It is interesting that the elder askes John from where they came. John responds by saying they have come out of the great tribulation. Throughout all the trials and tribulations, they have faced on earth, they have left all of that behind and are now free from it, for Christ has atoned for them and has sanctified them, washing over their sins with His shed blood.

As saints of God, “they shall hunger no more, neither thirst anymore; the sun shall not strike them, nor any scorching heat.”In other words, nothing shall be able to detract from the holiness that Christ has earned for them. There, “the Lamb in the midst of the throne will be their shepherd, and he will guide them to springs of living water, and God will wipe away every tear from their eyes.”

Sainthood sounds absolutely wonderful, perfect even, for those who have died in the faith. But what about you? Too bad you are still alive and unable to receive that sainthood, right? That is where you would be wrong, where a particular Christian denomination would be wrong. You see, sainthood isn’t something that you receive after you have died and have been deemed to have a led a virtuous life. Sainthood is yours, right now.

Turning to our Epistle reading from 1 John, we hear these words of comfort: “See what kind of love the Father has given to us, that we should be called children of God; and so we are.”God your heavenly Father has granted this to you already. He has granted it to you through His Son. By His actions of keeping the Father’s Law in your place, by His death and resurrection so that He may wash over you with His crimson blood, you have been made a saint. You have sins forgiven. You have eternal life in His name. The only difference between you and the saints that are spoken of in Revelation is that you are still among the living, the Church Militant. You still face trial and tribulation, but in spite of that, you are a saint, a blood-bought and purchased child of God.

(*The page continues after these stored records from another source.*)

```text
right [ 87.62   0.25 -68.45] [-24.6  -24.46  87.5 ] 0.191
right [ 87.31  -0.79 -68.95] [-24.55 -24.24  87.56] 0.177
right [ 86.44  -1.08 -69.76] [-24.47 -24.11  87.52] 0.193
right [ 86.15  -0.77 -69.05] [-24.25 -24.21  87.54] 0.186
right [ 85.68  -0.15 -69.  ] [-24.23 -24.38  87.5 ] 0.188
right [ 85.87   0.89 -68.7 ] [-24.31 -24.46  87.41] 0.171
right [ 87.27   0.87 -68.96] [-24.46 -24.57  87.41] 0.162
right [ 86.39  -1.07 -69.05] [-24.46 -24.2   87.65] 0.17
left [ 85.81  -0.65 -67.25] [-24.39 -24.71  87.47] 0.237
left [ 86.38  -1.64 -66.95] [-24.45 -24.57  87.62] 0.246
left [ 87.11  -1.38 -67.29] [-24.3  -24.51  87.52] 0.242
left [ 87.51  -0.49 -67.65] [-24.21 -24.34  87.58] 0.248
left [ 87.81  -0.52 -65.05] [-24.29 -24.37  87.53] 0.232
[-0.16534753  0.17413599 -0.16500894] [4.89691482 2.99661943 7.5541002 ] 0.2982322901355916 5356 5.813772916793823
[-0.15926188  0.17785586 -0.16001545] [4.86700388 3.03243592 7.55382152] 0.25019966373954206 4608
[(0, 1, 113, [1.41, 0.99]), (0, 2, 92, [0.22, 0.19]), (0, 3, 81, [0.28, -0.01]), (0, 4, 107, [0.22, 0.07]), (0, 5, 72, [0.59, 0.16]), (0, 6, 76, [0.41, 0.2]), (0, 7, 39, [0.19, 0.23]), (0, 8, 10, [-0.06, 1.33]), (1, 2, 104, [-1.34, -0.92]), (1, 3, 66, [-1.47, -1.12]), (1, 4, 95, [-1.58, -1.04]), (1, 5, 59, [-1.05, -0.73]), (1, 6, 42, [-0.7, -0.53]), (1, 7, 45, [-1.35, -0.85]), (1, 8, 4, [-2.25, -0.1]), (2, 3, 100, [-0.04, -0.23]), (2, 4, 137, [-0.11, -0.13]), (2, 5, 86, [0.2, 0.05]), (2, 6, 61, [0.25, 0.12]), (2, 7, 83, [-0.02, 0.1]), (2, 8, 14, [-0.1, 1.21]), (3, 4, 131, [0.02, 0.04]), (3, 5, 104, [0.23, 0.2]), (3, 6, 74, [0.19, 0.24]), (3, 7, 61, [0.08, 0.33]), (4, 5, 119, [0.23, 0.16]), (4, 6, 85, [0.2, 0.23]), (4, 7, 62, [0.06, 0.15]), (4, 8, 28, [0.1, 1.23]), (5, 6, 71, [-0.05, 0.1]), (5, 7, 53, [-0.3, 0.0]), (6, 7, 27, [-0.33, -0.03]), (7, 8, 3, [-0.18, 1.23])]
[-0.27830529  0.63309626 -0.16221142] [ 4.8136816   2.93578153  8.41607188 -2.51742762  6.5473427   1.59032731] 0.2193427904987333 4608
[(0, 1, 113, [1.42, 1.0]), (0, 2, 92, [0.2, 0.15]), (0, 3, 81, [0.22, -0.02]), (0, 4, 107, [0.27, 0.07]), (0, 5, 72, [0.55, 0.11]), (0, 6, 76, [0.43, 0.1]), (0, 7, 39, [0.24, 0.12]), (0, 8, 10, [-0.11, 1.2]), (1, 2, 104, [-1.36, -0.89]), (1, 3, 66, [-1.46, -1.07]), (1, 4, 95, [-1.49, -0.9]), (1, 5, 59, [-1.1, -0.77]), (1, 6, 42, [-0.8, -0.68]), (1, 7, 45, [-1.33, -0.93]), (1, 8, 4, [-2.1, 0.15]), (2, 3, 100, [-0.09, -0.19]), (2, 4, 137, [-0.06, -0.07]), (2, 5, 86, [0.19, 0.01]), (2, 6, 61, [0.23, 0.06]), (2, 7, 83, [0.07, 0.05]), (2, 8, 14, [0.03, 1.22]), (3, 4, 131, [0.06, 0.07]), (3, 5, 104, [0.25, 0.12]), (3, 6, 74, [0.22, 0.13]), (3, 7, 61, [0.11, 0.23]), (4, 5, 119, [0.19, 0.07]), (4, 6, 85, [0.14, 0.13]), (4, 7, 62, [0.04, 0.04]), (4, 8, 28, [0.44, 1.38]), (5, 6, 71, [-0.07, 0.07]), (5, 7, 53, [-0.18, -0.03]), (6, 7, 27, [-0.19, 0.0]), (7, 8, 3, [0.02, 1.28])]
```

We are not able to see the face of Jesus as the saints see it. However, we see Jesus in a different way as the Church Militant. We see Jesus as He is revealed to us through the Word of God and in the Sacraments. We see “the love the Father has given to us”as it is revealed to us on earth. He calls us to follow Him. His Words gives us the vision of all those saints who have gone on before us. The Lamb, our Savior Jesus, has made us children of the Father. Like the saints before us, we know we live and love only by grace. Every day, we come before the Lord, confessing our many sins, doubts, and failures. We take comfort in the words that we heard earlier: “…in the stead and by the command of my Lord Jesus Christ, I forgive you all your sins.”  This has happened only because of the blood of Jesus Christ, shed for you and your sins. We are washed clean “in the blood of Jesus his Son [which] cleanses us from all sin.”That blood of Jesus is what you receive when you come to this altar. That blood of Jesus is what forgave you all your sins in your Baptism. Now, God looks at us in Jesus – forgiven, washed, covered, made alive with His life, wearing the white robe of His goodness covering all our sins.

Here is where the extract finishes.